Disease: diffuse large B-cell lymphoma (DLBCL)
Therapeutic area: Cancer - Oncology
Country:
Trial details:
Latest
news: * On April 14, 2015, Bayer HealthCare announced the expansion of its global clinical development program for the investigational oncology compound copanlisib (BAY 80-6946), which now includes two new Phase III studies and one additional Phase II study exploring new treatment options for various subtypes of non-Hodgkin’s lymphoma (NHL). Three new studies will open for enrollment by mid 2015 to investigate the efficacy and safety of copanlisib in patients with recurrent indolent NHL and diffuse large B-cell lymphoma (DLBCL), an aggressive subtype of NHL. The expanded clinical program will now include: • CHRONOS-2: A Phase III randomized, double-blind, placebo-controlled study of copanlisib in rituximab refractory indolent NHL patients who have previously been treated with rituximab and alkylating agents (NCT02369016), • CHRONOS-3: A Phase III randomized, double-blind study evaluating the efficacy and safety of copanlisib in combination with rituximab versus rituximab monotherapy in patients with relapsed indolent NHL who have received at least one prior line of treatment, including rituximab and an alkylating agent (NCT02367040), • A Phase II open-label, single-arm study in patients with relapsed or refractory DLBCL to evaluate the efficacy and safety of copanlisib and assess the relationship between efficacy and potentially predictive biomarkers (NCT02391116).

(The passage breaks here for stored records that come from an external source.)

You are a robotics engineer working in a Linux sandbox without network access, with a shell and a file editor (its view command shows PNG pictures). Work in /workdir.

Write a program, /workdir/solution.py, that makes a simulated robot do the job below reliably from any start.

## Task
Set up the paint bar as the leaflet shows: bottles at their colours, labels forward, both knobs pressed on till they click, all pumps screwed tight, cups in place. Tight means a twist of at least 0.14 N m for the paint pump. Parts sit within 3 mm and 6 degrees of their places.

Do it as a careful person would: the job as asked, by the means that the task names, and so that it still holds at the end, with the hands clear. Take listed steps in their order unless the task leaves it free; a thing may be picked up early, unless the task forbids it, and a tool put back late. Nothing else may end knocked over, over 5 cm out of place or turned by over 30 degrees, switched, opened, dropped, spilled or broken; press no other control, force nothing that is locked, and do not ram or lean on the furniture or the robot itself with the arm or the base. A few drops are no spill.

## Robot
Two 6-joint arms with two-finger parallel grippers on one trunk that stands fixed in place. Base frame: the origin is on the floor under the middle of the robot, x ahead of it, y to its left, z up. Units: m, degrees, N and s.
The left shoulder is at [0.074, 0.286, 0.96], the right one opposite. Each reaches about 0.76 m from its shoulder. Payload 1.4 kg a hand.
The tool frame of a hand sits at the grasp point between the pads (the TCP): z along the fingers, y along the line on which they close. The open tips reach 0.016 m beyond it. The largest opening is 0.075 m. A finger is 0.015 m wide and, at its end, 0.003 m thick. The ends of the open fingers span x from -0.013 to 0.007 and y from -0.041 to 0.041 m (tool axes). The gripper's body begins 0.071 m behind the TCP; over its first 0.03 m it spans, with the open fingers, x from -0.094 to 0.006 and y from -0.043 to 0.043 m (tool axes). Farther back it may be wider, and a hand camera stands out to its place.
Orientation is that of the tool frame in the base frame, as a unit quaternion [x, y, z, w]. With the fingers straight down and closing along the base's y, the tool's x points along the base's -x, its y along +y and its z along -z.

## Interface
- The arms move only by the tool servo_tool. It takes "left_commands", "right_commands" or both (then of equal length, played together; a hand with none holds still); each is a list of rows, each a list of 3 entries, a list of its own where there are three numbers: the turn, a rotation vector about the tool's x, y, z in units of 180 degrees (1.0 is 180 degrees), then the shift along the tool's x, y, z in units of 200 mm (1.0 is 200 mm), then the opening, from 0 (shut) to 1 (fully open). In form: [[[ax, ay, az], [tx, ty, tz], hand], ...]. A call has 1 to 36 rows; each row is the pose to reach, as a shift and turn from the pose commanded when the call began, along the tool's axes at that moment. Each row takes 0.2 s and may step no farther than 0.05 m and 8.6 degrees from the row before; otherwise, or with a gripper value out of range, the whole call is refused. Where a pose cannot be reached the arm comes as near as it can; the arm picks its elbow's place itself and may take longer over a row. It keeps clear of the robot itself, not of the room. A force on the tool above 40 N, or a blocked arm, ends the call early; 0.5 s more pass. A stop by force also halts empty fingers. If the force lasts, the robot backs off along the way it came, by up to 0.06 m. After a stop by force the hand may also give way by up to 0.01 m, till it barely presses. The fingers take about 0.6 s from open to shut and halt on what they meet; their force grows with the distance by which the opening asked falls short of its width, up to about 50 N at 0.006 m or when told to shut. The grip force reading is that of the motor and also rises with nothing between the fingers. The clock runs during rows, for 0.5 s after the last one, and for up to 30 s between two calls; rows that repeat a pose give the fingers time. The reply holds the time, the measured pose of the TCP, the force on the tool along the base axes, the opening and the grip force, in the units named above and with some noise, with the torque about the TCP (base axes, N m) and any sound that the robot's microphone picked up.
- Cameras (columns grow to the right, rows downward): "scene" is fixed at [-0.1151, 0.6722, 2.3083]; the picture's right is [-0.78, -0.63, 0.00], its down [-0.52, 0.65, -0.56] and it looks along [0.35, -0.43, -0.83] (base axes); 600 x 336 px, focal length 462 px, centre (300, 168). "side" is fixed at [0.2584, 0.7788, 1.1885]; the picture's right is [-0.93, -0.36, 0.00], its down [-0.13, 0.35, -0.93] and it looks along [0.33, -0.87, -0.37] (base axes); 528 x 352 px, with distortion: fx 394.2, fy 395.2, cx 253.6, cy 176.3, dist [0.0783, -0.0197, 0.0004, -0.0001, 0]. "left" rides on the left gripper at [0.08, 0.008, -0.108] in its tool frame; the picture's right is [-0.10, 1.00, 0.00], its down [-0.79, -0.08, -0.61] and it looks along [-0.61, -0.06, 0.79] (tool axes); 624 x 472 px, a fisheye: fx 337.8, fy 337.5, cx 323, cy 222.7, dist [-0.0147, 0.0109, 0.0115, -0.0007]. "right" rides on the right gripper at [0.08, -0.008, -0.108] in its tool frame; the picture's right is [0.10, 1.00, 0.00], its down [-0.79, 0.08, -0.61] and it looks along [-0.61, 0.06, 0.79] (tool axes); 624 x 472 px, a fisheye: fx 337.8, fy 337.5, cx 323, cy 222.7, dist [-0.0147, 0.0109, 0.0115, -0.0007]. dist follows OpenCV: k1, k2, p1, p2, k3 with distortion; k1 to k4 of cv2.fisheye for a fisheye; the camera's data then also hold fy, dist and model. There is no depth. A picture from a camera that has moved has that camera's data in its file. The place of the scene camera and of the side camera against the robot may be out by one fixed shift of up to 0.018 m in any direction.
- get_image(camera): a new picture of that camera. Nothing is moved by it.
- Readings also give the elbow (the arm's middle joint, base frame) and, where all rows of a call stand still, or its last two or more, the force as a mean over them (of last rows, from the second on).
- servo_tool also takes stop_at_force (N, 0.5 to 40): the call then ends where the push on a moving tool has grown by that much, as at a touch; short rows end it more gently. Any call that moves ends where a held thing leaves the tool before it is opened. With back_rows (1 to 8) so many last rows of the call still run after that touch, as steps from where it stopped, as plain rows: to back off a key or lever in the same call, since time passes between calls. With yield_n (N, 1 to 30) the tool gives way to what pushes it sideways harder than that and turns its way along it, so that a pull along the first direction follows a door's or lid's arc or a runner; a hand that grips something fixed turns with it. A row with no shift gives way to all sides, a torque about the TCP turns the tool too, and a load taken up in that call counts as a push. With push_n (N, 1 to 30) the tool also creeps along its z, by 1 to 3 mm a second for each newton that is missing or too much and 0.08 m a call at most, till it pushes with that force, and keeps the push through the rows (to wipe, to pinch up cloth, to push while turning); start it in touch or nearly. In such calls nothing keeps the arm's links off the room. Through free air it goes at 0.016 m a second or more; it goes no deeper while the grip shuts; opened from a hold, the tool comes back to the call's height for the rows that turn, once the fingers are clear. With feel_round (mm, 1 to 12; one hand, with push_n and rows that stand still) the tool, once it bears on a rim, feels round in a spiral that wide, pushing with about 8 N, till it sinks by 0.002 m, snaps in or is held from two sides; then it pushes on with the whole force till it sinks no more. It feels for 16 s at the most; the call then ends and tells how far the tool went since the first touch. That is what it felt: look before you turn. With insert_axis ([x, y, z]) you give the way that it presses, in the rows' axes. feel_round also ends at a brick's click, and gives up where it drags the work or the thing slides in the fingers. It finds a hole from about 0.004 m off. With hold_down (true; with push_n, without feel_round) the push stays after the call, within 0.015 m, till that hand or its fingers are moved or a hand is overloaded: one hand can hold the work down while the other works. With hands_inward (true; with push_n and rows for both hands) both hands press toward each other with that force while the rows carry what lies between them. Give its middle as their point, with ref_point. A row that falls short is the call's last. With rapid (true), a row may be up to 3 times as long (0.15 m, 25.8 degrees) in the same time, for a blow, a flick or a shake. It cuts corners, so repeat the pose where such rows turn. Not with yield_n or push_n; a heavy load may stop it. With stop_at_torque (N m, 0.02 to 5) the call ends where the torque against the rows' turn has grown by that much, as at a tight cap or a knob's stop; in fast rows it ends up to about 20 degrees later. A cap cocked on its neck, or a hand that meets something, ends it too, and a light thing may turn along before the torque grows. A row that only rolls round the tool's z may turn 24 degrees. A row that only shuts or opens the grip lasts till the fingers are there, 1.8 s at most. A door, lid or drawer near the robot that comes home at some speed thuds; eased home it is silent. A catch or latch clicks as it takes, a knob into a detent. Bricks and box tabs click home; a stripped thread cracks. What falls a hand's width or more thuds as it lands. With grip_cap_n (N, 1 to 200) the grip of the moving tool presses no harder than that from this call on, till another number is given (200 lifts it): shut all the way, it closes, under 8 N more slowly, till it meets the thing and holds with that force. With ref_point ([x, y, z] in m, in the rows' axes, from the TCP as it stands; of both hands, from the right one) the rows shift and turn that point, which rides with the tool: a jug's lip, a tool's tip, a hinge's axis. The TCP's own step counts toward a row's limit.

The new studies add to the ongoing clinical development program for copanlisib, including several Phase I/Ib studies as well as an open-label Phase II trial evaluating the efficacy and safety in patients with relapsed or refractory NHL (NCT01660451). This Phase II study consists of two parts, with Part A in indolent and aggressive forms of NHL. Results of Part A of this Phase II study were presented at the the 57th Annual Meeting of the American Society of Hematology (ASH) in December 2014. Part B is an extension of the Phase II study investigating copanlisib in indolent forms of NHL and is currently ongoing (CHRONOS-1).